In article <[email protected]>, Peter Alfke wrote:
> The IC business is not so much different from other businesses.


Well, not many other businesses see their products' performance/cost
increase exponentially with time.

[ snip lots of stuff I actually agree with. ;-) ]

> Once a specific device has been in production a few years, there is
> little chance to lower its manufacturing cost, once the ramp-up problems
> are overcome, the yield has been stabilized and the testing effort has
> been optimized.


I don't doubt this is true, but it only covers the supply half
of the equation. You also have to look at the demand side,
because if a successful business model demanded cost reductions,
that could probably be arranged on the supply side.

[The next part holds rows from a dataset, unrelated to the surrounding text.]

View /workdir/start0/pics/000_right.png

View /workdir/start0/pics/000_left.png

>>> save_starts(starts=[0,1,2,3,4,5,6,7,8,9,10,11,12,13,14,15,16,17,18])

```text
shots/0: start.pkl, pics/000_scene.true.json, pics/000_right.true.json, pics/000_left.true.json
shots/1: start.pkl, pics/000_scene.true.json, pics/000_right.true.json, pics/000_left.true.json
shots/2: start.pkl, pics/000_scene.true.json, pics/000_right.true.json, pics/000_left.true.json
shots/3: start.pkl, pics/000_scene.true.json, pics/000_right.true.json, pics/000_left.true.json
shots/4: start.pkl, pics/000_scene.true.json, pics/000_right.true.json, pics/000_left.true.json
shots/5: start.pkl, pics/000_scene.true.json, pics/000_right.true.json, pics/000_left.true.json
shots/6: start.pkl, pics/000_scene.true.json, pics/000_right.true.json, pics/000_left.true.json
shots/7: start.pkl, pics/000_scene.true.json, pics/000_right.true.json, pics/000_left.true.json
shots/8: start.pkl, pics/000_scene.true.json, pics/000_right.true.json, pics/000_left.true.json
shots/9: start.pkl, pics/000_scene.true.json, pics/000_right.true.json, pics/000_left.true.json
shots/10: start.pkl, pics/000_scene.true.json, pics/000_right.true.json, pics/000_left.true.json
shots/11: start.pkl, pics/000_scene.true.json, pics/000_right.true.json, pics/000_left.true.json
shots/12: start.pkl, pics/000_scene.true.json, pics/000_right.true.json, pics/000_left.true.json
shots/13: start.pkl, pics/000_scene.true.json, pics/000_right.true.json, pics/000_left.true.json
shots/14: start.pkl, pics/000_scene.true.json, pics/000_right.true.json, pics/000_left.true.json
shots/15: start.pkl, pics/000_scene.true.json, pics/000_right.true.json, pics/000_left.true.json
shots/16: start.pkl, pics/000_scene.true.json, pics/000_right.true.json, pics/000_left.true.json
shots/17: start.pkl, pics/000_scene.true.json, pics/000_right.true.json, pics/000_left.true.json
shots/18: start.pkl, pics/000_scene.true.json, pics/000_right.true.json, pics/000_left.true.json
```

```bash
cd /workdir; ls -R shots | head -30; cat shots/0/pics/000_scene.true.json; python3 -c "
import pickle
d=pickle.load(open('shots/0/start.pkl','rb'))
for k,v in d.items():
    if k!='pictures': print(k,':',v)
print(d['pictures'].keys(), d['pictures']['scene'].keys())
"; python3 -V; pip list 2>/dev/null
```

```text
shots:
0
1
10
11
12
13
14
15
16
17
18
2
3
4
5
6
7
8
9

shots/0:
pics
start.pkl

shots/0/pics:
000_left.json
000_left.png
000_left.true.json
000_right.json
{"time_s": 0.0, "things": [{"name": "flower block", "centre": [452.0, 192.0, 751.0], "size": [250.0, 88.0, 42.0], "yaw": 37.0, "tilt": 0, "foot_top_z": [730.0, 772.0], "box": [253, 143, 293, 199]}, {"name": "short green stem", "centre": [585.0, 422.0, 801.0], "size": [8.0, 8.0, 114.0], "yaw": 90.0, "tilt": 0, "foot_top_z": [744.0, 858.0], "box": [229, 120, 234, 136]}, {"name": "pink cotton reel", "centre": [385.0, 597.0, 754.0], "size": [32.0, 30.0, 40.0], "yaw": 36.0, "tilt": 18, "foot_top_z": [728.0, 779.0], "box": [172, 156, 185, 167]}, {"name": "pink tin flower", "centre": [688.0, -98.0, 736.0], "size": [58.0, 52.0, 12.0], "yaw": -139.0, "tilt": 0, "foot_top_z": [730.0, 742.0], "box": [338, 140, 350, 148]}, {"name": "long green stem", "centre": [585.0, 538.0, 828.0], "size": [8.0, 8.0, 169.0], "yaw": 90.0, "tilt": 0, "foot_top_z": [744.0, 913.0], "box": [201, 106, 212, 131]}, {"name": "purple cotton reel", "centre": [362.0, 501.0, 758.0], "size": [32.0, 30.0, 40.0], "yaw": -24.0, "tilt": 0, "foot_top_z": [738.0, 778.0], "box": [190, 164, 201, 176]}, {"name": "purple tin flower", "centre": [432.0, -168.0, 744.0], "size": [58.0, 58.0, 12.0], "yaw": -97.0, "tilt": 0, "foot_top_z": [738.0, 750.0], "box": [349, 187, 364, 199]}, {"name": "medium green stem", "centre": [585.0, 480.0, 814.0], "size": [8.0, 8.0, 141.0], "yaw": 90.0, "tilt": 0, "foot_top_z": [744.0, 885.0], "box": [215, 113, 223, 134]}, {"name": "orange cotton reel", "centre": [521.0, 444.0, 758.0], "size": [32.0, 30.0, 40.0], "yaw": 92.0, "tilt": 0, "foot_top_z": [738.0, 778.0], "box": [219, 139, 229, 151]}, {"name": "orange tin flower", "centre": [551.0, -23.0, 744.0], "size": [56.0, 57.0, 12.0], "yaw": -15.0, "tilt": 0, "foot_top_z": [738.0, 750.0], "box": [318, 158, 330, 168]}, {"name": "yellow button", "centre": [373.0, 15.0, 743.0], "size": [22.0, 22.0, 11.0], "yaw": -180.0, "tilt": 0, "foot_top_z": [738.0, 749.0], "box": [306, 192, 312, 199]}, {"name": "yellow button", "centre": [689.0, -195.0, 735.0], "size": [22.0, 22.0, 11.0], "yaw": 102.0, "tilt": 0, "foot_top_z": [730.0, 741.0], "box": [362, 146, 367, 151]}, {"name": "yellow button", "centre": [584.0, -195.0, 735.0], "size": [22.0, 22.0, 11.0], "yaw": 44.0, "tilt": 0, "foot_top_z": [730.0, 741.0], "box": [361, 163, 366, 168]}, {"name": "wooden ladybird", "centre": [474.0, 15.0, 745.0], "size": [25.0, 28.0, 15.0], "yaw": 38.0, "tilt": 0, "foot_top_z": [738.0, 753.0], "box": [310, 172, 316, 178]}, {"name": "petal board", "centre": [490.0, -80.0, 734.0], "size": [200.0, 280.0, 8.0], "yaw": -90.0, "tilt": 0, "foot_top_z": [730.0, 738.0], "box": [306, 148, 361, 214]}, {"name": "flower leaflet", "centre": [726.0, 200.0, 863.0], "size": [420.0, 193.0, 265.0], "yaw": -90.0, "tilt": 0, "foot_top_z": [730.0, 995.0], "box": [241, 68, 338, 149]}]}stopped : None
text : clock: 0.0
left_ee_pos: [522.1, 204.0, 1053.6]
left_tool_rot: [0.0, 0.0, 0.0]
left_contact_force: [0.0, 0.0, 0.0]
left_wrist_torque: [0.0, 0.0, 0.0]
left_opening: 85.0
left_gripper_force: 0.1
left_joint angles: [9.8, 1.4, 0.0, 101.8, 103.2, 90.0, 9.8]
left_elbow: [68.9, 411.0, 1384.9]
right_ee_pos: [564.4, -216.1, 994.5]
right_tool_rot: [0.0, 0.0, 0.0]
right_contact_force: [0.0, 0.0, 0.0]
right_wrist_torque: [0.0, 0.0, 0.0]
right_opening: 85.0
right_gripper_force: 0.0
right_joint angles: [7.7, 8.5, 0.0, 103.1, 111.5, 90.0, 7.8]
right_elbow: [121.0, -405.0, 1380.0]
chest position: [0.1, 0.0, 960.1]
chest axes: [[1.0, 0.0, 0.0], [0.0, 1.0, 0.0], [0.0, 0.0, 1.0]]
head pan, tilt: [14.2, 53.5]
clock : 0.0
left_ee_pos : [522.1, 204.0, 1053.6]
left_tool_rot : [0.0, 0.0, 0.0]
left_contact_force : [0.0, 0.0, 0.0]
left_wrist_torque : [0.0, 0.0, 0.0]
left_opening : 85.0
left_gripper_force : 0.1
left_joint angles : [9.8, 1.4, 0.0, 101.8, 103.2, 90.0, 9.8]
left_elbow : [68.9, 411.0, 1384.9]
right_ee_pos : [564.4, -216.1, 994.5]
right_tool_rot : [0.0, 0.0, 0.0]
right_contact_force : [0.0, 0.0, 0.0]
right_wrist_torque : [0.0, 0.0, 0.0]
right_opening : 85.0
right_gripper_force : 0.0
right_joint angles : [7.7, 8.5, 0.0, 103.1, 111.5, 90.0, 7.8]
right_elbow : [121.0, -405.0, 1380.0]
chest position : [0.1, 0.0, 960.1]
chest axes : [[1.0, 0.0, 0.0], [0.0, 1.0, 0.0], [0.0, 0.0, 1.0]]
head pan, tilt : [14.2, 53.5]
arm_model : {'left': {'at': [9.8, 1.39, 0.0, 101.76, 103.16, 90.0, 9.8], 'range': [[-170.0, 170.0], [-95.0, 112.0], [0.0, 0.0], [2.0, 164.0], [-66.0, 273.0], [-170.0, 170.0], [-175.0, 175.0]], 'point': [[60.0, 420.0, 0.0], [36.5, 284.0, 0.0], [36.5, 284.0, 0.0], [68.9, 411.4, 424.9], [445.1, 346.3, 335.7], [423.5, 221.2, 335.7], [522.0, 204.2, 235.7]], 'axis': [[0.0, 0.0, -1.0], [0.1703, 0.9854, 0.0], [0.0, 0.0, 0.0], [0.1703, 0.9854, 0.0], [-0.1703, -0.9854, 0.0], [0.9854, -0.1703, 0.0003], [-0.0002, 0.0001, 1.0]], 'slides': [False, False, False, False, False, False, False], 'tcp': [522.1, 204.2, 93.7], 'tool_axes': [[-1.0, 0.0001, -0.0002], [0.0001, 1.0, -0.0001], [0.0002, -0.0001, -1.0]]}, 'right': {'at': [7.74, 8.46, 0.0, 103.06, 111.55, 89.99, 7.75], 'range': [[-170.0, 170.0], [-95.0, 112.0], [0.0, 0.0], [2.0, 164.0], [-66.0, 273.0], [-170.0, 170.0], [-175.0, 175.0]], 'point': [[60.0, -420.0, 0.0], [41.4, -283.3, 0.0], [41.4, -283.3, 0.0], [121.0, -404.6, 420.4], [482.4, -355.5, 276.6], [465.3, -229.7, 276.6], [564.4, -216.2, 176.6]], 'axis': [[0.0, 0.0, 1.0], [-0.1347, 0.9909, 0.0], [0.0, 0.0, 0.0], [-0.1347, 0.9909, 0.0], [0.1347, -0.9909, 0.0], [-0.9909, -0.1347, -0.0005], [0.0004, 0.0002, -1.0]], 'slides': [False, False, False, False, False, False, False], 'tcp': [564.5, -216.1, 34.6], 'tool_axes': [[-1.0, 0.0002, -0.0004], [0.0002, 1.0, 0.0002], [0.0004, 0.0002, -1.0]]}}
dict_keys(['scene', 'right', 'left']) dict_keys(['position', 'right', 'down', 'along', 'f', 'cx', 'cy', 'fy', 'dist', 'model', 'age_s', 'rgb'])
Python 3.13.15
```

Once an FPGA has been designed into a circuit, engineering
costs of changing to a different part are high (and has non-zero
risk -- management hates that!). This is a natural form of
"lock-in", or monopoly. So, without multi-vendor competition
for an existing chip footprint, and prices _can_ stay unnaturally
"high" (or in this case, not drop).

Where competition does kick in is for _new_ designs, which
(duh) involve _new_ parts. Here the competition is, as Peter
wrote, fierce. "Design wins" are a very big deal to both brand
A and X. After a brief period of (they hope) high volume,
high profile success -- part of which is leading-edge cost
effectiveness from the buyer's perspective -- the business system
settles down to the operating scenario of the previous paragraph.

So the fundamental difference between FPGAs and, say, SRAM
(that leads to the effect that Steve noted and found unnatural),
is the lack of cross-vendor competition for pin-compatible parts.